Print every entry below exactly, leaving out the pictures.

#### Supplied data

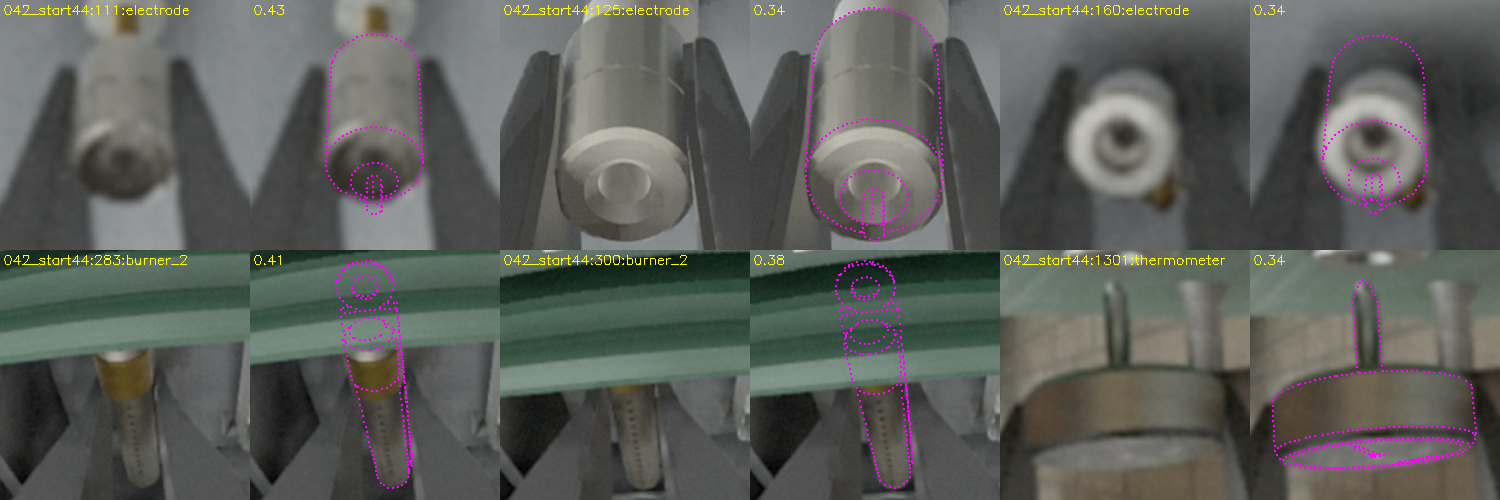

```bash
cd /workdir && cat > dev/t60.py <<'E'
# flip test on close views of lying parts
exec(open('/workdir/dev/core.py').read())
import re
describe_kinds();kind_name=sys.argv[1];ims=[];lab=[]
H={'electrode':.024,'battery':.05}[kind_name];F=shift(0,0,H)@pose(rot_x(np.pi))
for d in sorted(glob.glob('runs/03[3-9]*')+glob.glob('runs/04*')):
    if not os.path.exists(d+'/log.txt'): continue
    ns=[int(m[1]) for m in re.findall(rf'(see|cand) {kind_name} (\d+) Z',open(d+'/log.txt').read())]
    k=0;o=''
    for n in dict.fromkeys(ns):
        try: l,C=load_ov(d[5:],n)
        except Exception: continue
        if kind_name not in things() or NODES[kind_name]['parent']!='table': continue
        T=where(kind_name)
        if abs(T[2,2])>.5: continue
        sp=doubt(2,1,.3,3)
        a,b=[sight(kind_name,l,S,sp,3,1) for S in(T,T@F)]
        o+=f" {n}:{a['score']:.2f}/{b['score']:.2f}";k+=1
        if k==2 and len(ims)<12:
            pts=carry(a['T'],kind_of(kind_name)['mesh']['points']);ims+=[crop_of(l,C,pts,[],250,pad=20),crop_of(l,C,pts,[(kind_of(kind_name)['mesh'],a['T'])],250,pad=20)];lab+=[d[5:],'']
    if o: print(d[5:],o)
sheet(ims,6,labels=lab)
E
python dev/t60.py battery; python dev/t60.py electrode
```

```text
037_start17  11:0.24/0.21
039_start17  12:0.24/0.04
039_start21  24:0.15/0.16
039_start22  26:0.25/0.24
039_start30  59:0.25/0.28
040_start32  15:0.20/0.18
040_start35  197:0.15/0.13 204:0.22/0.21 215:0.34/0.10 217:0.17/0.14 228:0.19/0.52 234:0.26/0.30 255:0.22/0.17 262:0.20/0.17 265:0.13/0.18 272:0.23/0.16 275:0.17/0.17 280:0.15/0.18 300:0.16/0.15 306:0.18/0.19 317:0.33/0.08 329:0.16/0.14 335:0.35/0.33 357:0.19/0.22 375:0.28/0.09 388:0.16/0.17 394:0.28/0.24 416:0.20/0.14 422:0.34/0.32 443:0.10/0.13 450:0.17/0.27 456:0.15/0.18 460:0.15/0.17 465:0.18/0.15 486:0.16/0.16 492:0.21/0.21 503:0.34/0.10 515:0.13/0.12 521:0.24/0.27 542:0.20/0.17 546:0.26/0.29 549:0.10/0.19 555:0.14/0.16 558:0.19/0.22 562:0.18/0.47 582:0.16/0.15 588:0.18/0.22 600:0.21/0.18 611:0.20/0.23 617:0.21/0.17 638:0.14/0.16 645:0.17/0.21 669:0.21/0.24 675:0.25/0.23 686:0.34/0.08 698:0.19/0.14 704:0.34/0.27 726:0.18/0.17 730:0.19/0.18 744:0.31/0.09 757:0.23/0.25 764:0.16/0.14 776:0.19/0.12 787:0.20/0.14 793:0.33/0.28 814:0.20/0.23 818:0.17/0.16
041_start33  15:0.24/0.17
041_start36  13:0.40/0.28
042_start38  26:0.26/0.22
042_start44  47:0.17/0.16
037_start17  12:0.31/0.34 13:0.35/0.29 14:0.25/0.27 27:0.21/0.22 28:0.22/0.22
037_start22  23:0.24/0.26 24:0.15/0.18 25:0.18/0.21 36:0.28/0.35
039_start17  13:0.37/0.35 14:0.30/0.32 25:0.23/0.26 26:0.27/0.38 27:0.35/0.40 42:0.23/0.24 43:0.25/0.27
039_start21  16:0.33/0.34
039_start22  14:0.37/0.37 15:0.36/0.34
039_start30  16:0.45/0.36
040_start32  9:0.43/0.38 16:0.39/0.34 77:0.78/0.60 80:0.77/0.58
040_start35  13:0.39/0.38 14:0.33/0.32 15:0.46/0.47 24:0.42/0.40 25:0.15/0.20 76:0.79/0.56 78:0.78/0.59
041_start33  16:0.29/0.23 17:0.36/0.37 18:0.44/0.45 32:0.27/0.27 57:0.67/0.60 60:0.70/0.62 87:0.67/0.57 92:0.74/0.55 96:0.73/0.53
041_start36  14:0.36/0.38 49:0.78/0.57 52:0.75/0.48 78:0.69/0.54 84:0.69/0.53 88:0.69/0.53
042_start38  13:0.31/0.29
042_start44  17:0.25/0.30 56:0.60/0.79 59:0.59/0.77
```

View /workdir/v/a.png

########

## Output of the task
```bash
cd /workdir && cat > dev/t60.py <<'E'
# flip test on close views of lying parts
exec(open('/workdir/dev/core.py').read())
import re
describe_kinds();kind_name=sys.argv[1];ims=[];lab=[]
H={'electrode':.024,'battery':.05}[kind_name];F=shift(0,0,H)@pose(rot_x(np.pi))
for d in sorted(glob.glob('runs/03[3-9]*')+glob.glob('runs/04*')):
    if not os.path.exists(d+'/log.txt'): continue
    ns=[int(m[1]) for m in re.findall(rf'(see|cand) {kind_name} (\d+) Z',open(d+'/log.txt').read())]
    k=0;o=''
    for n in dict.fromkeys(ns):
        try: l,C=load_ov(d[5:],n)
        except Exception: continue
        if kind_name not in things() or NODES[kind_name]['parent']!='table': continue
        T=where(kind_name)
        if abs(T[2,2])>.5: continue
        sp=doubt(2,1,.3,3)
        a,b=[sight(kind_name,l,S,sp,3,1) for S in(T,T@F)]
        o+=f" {n}:{a['score']:.2f}/{b['score']:.2f}";k+=1
        if k==2 and len(ims)<12:
            pts=carry(a['T'],kind_of(kind_name)['mesh']['points']);ims+=[crop_of(l,C,pts,[],250,pad=20),crop_of(l,C,pts,[(kind_of(kind_name)['mesh'],a['T'])],250,pad=20)];lab+=[d[5:],'']
    if o: print(d[5:],o)
sheet(ims,6,labels=lab)
E
python dev/t60.py battery; python dev/t60.py electrode
```

```text
037_start17  11:0.24/0.21
039_start17  12:0.24/0.04
039_start21  24:0.15/0.16
039_start22  26:0.25/0.24
039_start30  59:0.25/0.28
040_start32  15:0.20/0.18
040_start35  197:0.15/0.13 204:0.22/0.21 215:0.34/0.10 217:0.17/0.14 228:0.19/0.52 234:0.26/0.30 255:0.22/0.17 262:0.20/0.17 265:0.13/0.18 272:0.23/0.16 275:0.17/0.17 280:0.15/0.18 300:0.16/0.15 306:0.18/0.19 317:0.33/0.08 329:0.16/0.14 335:0.35/0.33 357:0.19/0.22 375:0.28/0.09 388:0.16/0.17 394:0.28/0.24 416:0.20/0.14 422:0.34/0.32 443:0.10/0.13 450:0.17/0.27 456:0.15/0.18 460:0.15/0.17 465:0.18/0.15 486:0.16/0.16 492:0.21/0.21 503:0.34/0.10 515:0.13/0.12 521:0.24/0.27 542:0.20/0.17 546:0.26/0.29 549:0.10/0.19 555:0.14/0.16 558:0.19/0.22 562:0.18/0.47 582:0.16/0.15 588:0.18/0.22 600:0.21/0.18 611:0.20/0.23 617:0.21/0.17 638:0.14/0.16 645:0.17/0.21 669:0.21/0.24 675:0.25/0.23 686:0.34/0.08 698:0.19/0.14 704:0.34/0.27 726:0.18/0.17 730:0.19/0.18 744:0.31/0.09 757:0.23/0.25 764:0.16/0.14 776:0.19/0.12 787:0.20/0.14 793:0.33/0.28 814:0.20/0.23 818:0.17/0.16
041_start33  15:0.24/0.17
041_start36  13:0.40/0.28
042_start38  26:0.26/0.22
042_start44  47:0.17/0.16
037_start17  12:0.31/0.34 13:0.35/0.29 14:0.25/0.27 27:0.21/0.22 28:0.22/0.22
037_start22  23:0.24/0.26 24:0.15/0.18 25:0.18/0.21 36:0.28/0.35
039_start17  13:0.37/0.35 14:0.30/0.32 25:0.23/0.26 26:0.27/0.38 27:0.35/0.40 42:0.23/0.24 43:0.25/0.27
039_start21  16:0.33/0.34
039_start22  14:0.37/0.37 15:0.36/0.34
039_start30  16:0.45/0.36
040_start32  9:0.43/0.38 16:0.39/0.34 77:0.78/0.60 80:0.77/0.58
040_start35  13:0.39/0.38 14:0.33/0.32 15:0.46/0.47 24:0.42/0.40 25:0.15/0.20 76:0.79/0.56 78:0.78/0.59
041_start33  16:0.29/0.23 17:0.36/0.37 18:0.44/0.45 32:0.27/0.27 57:0.67/0.60 60:0.70/0.62 87:0.67/0.57 92:0.74/0.55 96:0.73/0.53
041_start36  14:0.36/0.38 49:0.78/0.57 52:0.75/0.48 78:0.69/0.54 84:0.69/0.53 88:0.69/0.53
042_start38  13:0.31/0.29
042_start44  17:0.25/0.30 56:0.60/0.79 59:0.59/0.77
```

View /workdir/v/a.png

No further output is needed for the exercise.